After all, the process of recognition is the process of the conditioned mind. But in understanding the whole content of the conditioned mind, then the mind itself becomes quiet, there is observer to recognize that he is in a state which he calls silence. Recognition of an experience has ceased.
Audience: I would like to ask if you recognize the teaching of the Buddha that right understanding will help to solve the inner problems of man, and that inner peace of the mind depends entirely on self-discipline. Do you agree with the teachings of Buddha?
Krishnamurti: If one is inquiring to find out the truth of anything, all authority must be set aside, surely. There is neither the Buddha nor the Christ when one wishes to find what is true. Which means, really, the mind must be capable of being completely alone, and not dependent. The Buddha may be wrong, Christ may be wrong, and one may be wrong oneself. One must come to the state, surely, of not accepting any authority of any kind. That is the first thing, – to dismantle the structure of authority. In dismantling the immense structure of tradition, that very process brings about an understanding. But merely to accept something because it has been said in a sacred book has very little meaning.
Surely, to find that which is beyond time, all the process of time must cease, must it not? The very process of search must come to an end. Because if I am seeking, then I depend, – not only on another, but also on my own experience; for if I have learned something, I try to use that to guide myself. To find what is true, there must be no search of any kind, – and that is the real stillness of the mind.
It is very difficult for a person who has been brought up in a particular culture, in a particular belief, with certain symbols of tremendous authority, to set aside all that and to think simply for himself and find out. He cannot think simply if he does not know himself, if there is no self-knowledge. And no one can give us self-knowledge, – no teacher, no book, no philosophy, no discipline. The self is in constant movement; as it lives, it must be understood. And only through self-knowledge, through understanding the process of my own thinking, obsessed in the mirror of every reaction, do I find out that so long as there is any movement of the `me’, of the mind, towards anything, – towards God, towards truth, towards peace, – then such a mind is not a quiet mind, it is still wanting to achieve, to grasp, to come to some state.

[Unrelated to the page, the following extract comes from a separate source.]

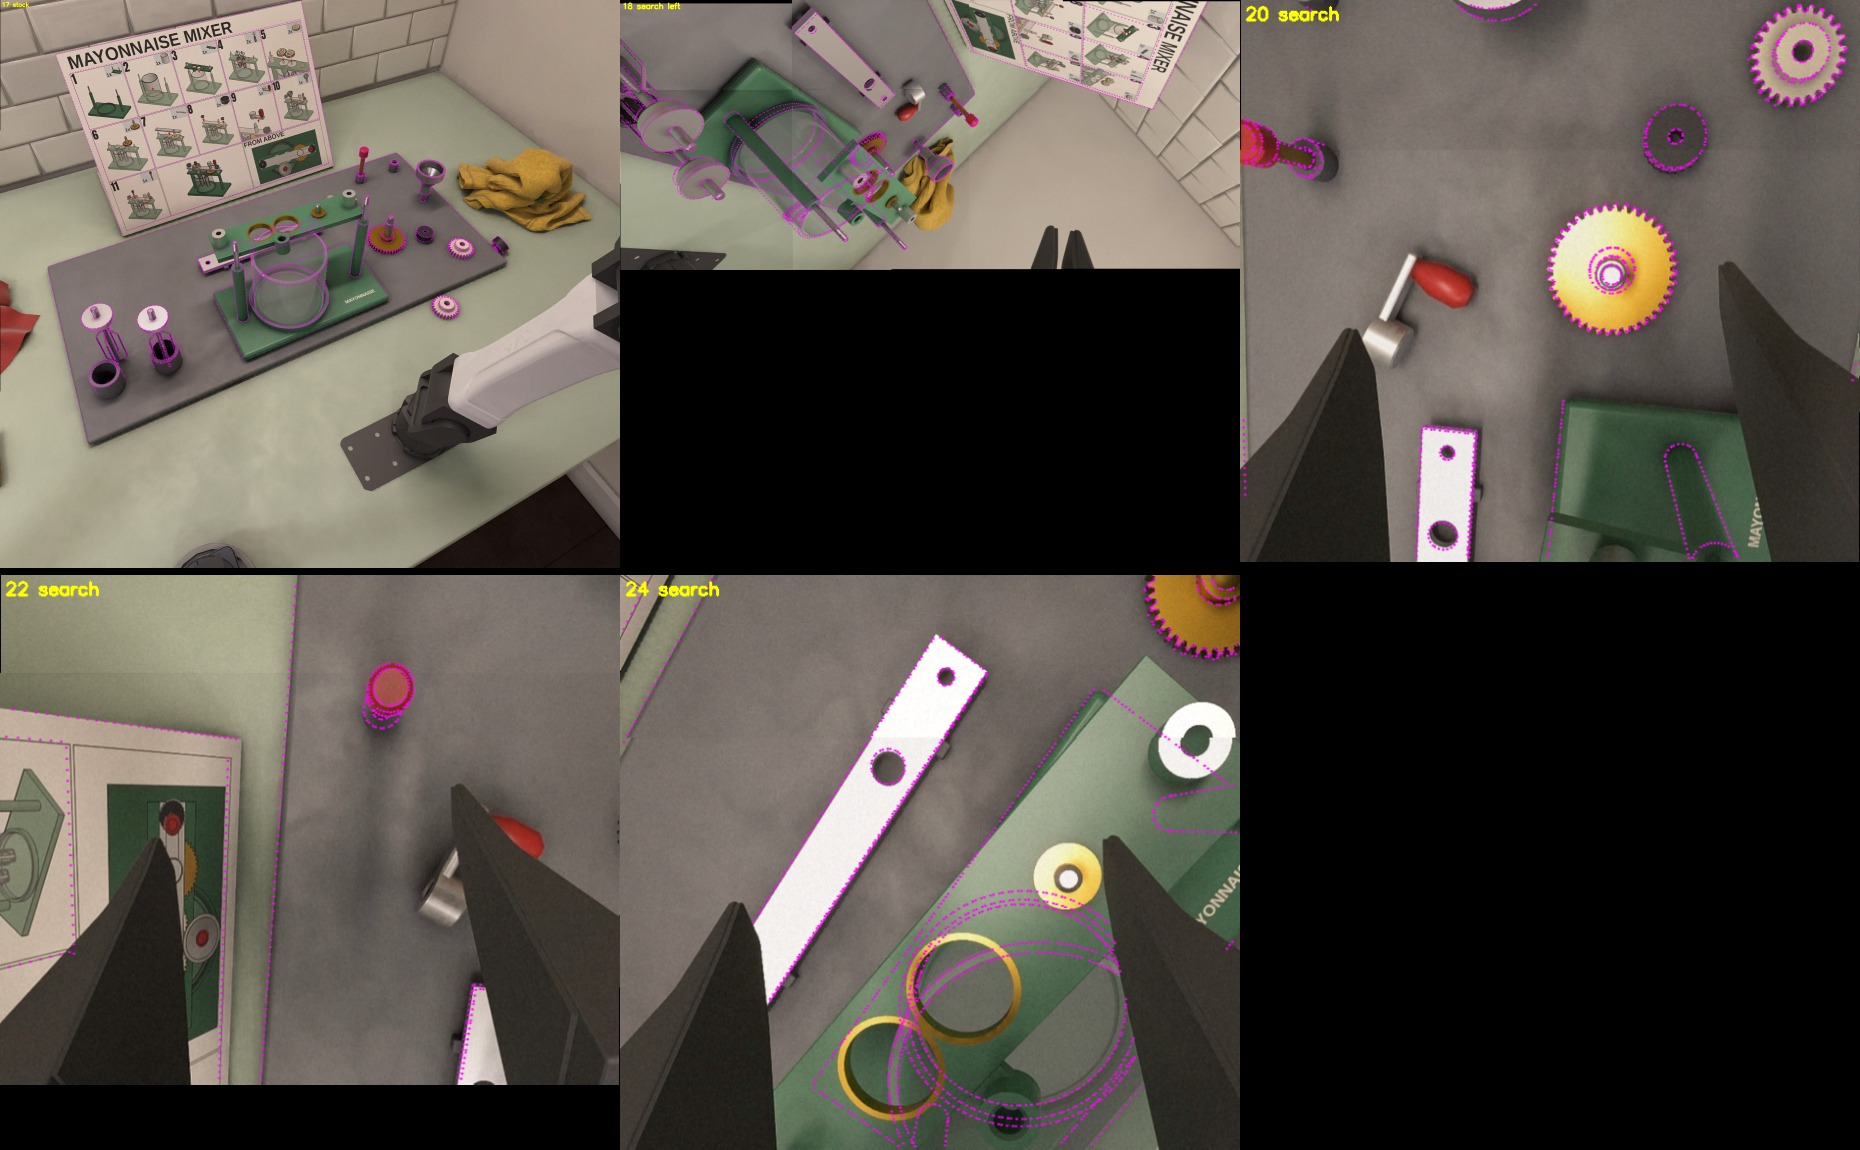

If there is any form of authority, any compulsion, any imitation, the mind cannot understand. And to know that the mind imitates, to know that it is crippled by tradition, to be aware that it is pursuing its own experiences, its own projections, – that demands a great deal of insight, a great deal of awareness, of self-knowledge.
Only then, with the whole content of the mind, the whole consciousness, unravelled and understood, is there a possibility of a state which may be called stillness, – in which there is no experiencer, no recognition.